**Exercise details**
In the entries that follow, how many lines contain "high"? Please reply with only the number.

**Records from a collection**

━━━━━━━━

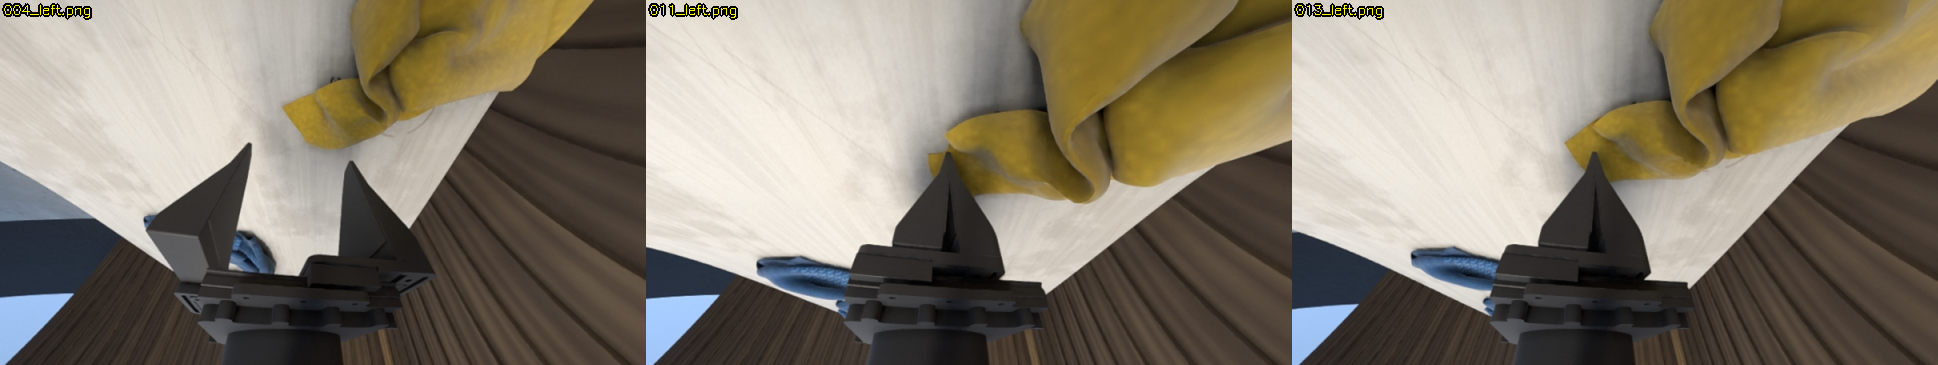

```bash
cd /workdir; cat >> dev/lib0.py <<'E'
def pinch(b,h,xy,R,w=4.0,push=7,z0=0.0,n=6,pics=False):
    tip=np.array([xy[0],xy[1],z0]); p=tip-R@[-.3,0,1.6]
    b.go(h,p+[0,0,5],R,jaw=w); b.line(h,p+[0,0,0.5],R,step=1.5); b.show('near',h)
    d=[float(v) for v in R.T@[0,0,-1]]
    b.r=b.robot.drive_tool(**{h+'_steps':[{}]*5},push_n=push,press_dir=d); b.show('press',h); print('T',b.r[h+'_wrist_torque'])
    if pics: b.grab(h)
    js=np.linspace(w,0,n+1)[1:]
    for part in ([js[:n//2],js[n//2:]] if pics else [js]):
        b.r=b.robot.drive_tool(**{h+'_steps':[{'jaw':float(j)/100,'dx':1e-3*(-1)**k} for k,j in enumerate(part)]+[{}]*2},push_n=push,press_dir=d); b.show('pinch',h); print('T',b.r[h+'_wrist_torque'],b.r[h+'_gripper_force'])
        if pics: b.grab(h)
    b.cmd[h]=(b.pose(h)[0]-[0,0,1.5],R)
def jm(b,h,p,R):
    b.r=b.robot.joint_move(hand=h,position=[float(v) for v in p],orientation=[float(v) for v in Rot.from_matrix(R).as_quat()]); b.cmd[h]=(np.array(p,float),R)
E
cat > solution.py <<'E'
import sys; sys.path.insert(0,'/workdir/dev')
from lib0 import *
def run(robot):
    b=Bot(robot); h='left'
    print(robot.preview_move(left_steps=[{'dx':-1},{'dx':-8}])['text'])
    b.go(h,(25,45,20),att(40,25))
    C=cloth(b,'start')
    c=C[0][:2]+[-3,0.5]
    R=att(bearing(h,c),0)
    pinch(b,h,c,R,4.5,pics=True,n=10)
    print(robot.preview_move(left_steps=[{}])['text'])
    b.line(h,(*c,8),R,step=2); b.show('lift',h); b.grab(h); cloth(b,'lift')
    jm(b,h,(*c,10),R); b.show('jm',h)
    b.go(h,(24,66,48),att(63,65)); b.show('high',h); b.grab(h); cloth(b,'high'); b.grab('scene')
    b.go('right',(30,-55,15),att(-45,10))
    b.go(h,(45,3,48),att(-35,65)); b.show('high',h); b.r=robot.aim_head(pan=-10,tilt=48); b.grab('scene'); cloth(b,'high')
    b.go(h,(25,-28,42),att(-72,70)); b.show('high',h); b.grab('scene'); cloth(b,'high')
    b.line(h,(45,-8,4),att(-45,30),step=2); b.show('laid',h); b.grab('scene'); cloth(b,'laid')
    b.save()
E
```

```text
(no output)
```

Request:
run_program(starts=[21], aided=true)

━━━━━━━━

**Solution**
3